Mas como uma organização centenária obteve esse crescimento exponencial? Essa foi a pergunta que eu fiz para o diretor executivo da ACLU no ano passado. A resposta é que a ACLU foi além, repensando toda a organização para a realidade hiperconectada que vivemos hoje. Ao mudar a comunicação, ela engajou o doador e agregou valor, que era o que o doador esperava.
O que é engajar? Engajar é motivar o outro com ideias e tarefas que façam sentido para sua vida. O movimento estava criado, mas como fazer para que essas pessoas realmente se engajassem e participassem desse movimento? Como fazer para que esse grupo ficasse mais forte e mais pessoas tivessem o desejo de participar? Primeiro, trabalhando com algo que faça sentido para o doador. A infraestrutura foi preparada para receber as doações, mais pessoas foram contratadas e o doador foi colocado no centro do processo.
Quando eles lançaram a campanha See you in court (Te vejo no tribunal) ou The fight is on (A luta começou), expressaram-se o sentimento e a vontade de cada um dos apoiadores da ACLU, além da essência da organização. Abriram-se as portas para se receber um novo grupo de doadores alinhados com esse novo mundo. Decidiu-se pensar de forma diferente.
Um dos grandes desafios das organizações é que elas ainda acreditam que têm o poder sobre a comunicação. “Eu sei, eu controlo, eu tenho o conhecimento; o compartilhar é relativo.” Um dos passos mais importantes da ACLU foi dar o poder para as pessoas, amplificando a sua voz para centenas e milhares. Ela continuou a fazer o seu trabalho, mas com mais recursos pôde fazer mais, entrando em uma espiral de sucesso até criar um novo programa: PeoplePower.org (O poder das pessoas). Trata-se de um sistema de base para o desenvolvimento de campanhas e eventos individuais, com material de orientação para que cada pessoa acesse o seu representante eleito e faça demandas, além de apresentar o trabalho da ACLU para um grupo de pessoas e envolver seus pares em assuntos relacionados. Somente com o grande apoio de doações individuais e de celebridades a ACLU conseguiu fazer tudo isso.
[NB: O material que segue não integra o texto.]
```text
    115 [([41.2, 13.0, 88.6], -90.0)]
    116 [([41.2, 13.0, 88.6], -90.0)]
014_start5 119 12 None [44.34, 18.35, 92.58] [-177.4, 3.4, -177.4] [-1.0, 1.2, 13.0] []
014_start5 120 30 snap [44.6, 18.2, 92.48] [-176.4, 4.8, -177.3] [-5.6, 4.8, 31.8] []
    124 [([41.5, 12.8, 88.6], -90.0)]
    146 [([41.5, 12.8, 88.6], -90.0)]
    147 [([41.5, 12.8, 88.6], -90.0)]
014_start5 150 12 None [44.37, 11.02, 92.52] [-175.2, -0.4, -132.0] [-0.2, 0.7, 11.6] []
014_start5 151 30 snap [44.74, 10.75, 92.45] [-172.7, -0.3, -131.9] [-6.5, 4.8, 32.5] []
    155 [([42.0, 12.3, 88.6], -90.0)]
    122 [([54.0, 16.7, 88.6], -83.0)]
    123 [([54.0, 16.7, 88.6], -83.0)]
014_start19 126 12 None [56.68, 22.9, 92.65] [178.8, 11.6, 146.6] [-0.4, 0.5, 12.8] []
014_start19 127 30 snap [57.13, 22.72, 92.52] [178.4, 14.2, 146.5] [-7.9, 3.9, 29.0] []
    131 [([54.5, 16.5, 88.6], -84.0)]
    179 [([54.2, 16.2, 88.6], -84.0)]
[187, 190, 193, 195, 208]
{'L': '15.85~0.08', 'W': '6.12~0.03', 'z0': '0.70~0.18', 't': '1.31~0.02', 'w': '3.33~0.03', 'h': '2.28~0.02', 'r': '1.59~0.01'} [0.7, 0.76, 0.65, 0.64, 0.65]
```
O engajamento de pessoas em uma causa não é um novo modelo. Mas a hiperconectividade, a força dos movimentos, descobrir como dar poder para as pessoas e ao mesmo tempo engajá-las, cria novas oportunidades e precisa ser estudado. Novos modelos estão emergindo todos os dias ao redor do mundo. Marcelo Iniarra lidera laboratórios disruptivos de inovação e desenvolve campanhas para gerar movimentos há muitos anos. Paul de Gregorio iniciou um coletivo no Reino Unido focado na “construção de movimentos”, como ele define. Buscam-se pessoas engajadas que querem doar, sem construção de listas.
Como fundraiser que acredita que o poder das pessoas pode mudar o mundo e que somente o engajamento a uma causa pode construir uma base de doadores resultando na sustentabilidade e legitimidade de uma organização, a ACLU é uma inspiração. É um grande caso de sucesso que prova que as minhas premissas de trabalho já são uma realidade para algumas organizações.
Como brasileira, cada vez que conheço um pouco mais sobre essa história, penso no momento que estamos vivendo no Brasil.
Os movimentos estão aqui e são fortes, mas qual é o próximo passo? Como o poder individual de cada um de nós olhará nossa próxima jornada? Eu ainda não tenho uma resposta, mas deixo esse texto para reflexão.